About four months later, they were matched again: This time, a birth mom in Las Vegas, due in October 2018. They were poised to get plane tickets when the agency called: The birth mother had changed her mind. “It was a big emotional hit,” Christina recalls.

Last Thanksgiving, they were matched once more. The baby — a girl — was due in February. They talked on the phone with the birth mother, and Christina met her for lunch; she seemed outgoing, healthy, and committed to an adoption plan.

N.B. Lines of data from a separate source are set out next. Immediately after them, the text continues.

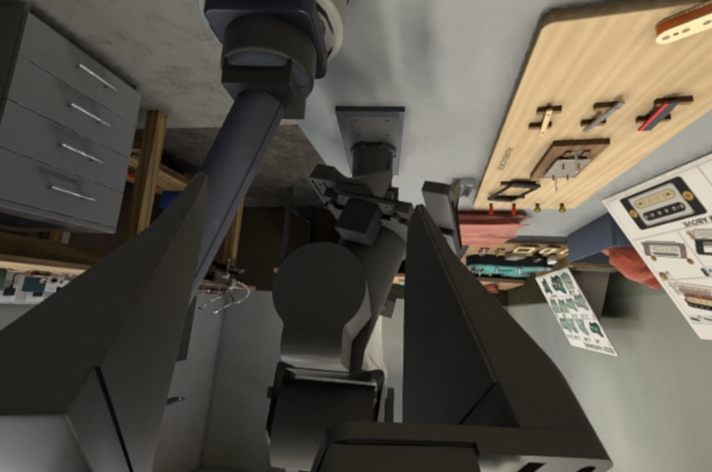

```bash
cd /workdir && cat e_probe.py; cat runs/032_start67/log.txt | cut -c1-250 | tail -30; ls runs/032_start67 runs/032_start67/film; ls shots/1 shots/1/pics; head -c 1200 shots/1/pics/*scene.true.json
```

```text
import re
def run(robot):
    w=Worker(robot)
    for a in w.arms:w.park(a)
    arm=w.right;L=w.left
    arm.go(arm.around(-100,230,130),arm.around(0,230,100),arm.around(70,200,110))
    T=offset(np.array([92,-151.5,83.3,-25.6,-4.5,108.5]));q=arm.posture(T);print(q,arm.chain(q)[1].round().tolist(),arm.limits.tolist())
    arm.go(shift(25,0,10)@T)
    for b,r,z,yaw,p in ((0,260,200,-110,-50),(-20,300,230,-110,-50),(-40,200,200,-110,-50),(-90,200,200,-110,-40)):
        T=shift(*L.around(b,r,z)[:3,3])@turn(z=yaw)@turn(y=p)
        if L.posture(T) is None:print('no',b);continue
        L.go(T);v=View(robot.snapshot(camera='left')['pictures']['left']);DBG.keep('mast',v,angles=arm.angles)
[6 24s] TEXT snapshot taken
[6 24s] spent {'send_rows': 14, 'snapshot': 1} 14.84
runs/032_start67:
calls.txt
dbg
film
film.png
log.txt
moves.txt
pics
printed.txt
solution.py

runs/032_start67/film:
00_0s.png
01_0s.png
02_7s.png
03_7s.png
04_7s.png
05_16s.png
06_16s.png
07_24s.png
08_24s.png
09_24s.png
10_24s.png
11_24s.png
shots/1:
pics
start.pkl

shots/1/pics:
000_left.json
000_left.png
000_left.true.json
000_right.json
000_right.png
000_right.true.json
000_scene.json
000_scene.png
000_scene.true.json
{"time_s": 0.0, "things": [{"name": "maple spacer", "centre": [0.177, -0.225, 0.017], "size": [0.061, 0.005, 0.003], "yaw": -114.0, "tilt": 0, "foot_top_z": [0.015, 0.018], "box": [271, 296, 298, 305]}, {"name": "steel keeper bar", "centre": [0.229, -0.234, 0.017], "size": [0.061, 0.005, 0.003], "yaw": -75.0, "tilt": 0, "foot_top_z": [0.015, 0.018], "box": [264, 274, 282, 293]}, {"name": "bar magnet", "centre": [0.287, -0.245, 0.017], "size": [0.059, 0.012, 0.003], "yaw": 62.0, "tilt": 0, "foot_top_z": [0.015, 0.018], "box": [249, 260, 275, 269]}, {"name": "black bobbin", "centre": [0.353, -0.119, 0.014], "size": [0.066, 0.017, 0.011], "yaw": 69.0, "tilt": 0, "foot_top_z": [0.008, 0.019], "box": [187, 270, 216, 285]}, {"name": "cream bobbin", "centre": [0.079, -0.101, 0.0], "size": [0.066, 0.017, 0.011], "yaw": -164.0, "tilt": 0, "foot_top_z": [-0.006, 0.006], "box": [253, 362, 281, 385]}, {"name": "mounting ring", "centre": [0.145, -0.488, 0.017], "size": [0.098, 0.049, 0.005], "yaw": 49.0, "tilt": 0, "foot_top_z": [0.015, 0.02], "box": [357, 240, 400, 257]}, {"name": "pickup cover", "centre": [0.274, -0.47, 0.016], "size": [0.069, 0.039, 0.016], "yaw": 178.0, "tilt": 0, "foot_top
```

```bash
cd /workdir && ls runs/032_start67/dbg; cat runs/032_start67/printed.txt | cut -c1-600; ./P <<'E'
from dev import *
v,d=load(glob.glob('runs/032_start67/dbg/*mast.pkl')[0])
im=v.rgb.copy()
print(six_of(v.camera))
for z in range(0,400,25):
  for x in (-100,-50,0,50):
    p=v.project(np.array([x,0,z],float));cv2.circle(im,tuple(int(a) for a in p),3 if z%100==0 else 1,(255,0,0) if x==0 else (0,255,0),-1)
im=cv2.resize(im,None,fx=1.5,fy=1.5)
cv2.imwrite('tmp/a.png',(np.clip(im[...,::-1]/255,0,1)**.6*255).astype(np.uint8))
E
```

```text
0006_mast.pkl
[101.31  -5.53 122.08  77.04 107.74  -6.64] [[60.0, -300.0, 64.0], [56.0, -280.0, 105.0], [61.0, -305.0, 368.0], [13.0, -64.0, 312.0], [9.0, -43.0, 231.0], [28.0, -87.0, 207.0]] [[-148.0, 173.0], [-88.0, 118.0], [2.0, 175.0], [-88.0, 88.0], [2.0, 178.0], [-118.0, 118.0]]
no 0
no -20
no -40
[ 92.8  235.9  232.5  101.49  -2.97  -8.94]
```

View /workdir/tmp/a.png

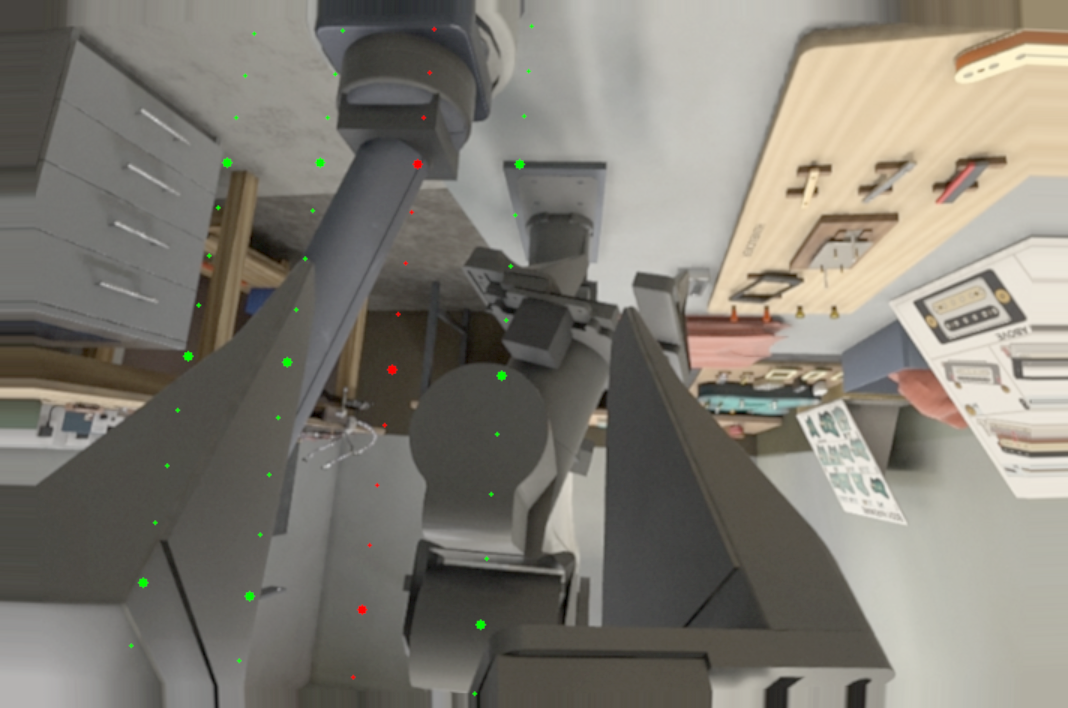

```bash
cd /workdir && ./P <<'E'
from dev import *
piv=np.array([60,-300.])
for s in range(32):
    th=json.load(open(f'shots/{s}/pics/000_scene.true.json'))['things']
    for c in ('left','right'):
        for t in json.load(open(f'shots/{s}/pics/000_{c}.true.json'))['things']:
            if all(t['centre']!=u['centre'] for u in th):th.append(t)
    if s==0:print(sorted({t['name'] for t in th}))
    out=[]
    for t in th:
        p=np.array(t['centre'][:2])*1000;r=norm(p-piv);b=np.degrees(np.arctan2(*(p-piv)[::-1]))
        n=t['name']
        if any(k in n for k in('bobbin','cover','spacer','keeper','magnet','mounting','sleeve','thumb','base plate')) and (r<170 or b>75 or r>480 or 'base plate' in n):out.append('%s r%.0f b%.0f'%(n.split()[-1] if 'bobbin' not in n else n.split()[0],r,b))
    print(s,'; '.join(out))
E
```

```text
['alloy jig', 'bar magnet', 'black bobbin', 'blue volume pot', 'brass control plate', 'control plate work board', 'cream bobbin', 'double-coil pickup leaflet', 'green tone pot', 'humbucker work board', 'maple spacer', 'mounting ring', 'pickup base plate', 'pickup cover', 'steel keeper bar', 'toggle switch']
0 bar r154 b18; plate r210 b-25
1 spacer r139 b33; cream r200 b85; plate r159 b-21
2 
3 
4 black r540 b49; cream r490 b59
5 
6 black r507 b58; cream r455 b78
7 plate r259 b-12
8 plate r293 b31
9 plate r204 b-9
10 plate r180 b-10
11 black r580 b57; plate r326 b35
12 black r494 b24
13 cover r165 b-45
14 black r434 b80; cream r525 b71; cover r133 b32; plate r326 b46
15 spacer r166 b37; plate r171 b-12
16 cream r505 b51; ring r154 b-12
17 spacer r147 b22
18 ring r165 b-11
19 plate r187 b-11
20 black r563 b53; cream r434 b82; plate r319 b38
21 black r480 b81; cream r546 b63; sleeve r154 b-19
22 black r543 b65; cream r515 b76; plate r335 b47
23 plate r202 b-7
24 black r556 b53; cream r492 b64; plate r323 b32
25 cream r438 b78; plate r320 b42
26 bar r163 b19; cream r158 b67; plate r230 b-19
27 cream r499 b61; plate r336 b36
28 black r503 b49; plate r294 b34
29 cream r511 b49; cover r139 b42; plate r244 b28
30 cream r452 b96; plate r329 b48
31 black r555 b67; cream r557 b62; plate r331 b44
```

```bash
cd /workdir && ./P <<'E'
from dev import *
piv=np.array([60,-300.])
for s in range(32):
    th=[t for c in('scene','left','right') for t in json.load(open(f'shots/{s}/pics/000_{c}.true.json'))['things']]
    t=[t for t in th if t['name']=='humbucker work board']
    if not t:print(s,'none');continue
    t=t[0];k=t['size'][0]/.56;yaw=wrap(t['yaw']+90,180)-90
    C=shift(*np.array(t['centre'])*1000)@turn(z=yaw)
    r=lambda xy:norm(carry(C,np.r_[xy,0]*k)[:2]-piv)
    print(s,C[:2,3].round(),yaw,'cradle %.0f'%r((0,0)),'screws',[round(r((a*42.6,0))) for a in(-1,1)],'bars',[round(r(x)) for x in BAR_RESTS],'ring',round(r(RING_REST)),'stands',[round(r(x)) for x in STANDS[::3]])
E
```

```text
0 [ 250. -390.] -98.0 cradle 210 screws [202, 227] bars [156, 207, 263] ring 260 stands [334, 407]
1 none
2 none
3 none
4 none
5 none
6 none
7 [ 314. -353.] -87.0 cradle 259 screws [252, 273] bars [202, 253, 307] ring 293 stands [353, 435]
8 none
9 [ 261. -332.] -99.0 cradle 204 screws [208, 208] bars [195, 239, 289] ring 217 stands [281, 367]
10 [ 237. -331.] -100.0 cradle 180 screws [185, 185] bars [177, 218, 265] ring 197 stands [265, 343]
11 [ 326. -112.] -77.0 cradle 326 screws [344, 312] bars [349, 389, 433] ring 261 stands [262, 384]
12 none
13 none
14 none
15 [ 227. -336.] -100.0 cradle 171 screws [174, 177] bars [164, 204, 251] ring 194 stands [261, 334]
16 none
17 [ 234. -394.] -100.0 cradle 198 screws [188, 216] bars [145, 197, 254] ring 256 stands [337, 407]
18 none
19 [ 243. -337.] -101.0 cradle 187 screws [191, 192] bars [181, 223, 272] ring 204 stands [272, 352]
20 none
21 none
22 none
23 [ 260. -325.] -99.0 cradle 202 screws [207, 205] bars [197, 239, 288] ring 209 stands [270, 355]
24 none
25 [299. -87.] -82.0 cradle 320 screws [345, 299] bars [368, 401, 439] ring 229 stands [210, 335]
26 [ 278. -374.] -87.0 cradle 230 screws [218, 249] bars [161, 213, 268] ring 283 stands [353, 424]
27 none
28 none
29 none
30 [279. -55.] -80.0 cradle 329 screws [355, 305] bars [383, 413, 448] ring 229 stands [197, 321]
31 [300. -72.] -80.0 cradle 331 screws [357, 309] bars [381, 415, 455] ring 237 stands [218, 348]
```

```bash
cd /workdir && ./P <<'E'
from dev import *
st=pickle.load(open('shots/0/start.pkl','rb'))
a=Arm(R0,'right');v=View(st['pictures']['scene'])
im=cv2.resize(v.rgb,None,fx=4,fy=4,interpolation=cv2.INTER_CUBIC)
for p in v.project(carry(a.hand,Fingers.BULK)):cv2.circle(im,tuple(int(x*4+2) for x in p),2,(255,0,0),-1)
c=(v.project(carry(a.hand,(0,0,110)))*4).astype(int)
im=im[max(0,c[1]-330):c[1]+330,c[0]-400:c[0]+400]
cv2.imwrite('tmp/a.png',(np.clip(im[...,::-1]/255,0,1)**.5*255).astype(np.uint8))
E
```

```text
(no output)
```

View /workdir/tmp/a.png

“All of December and the beginning of January was a huge rush to get everything we needed: bassinet, clothing, car seat, formula,” Christina says. A friend had already helped her paint the nursery an ombre of blues, reminiscent of the sea or the sky.

On a Friday in mid-January, the birth mother phoned: She was heading to the hospital for an induction. Christina, who teaches middle-school health and physical education, waved down a colleague across a crowded cafeteria: “She called!”

Christina explained to her students — they’d just been studying pregnancy, birth and adoption — that she wouldn’t be back at school until April. That night — what she and Roger figured would be their last solid night of sleep for a while — she remained awake, phone by her side.

The text came on Saturday evening: “She’s pushing.” They drove to Capital Health Regional Medical Center and sprinted across the parking lot. When they entered the room, Isabella was already there, a 6-pound, 2-ounce infant with a full head of hair. Roger cut the umbilical cord.

Three days later, they stood in the hospital parking lot. Isabella’s birth mother helped put the baby into her car seat. The adults hugged. Roger started the car. Christina’s tears welled up: a flush of excitement, sadness and joy. She turned to wave once more, but the birth mother was already gone.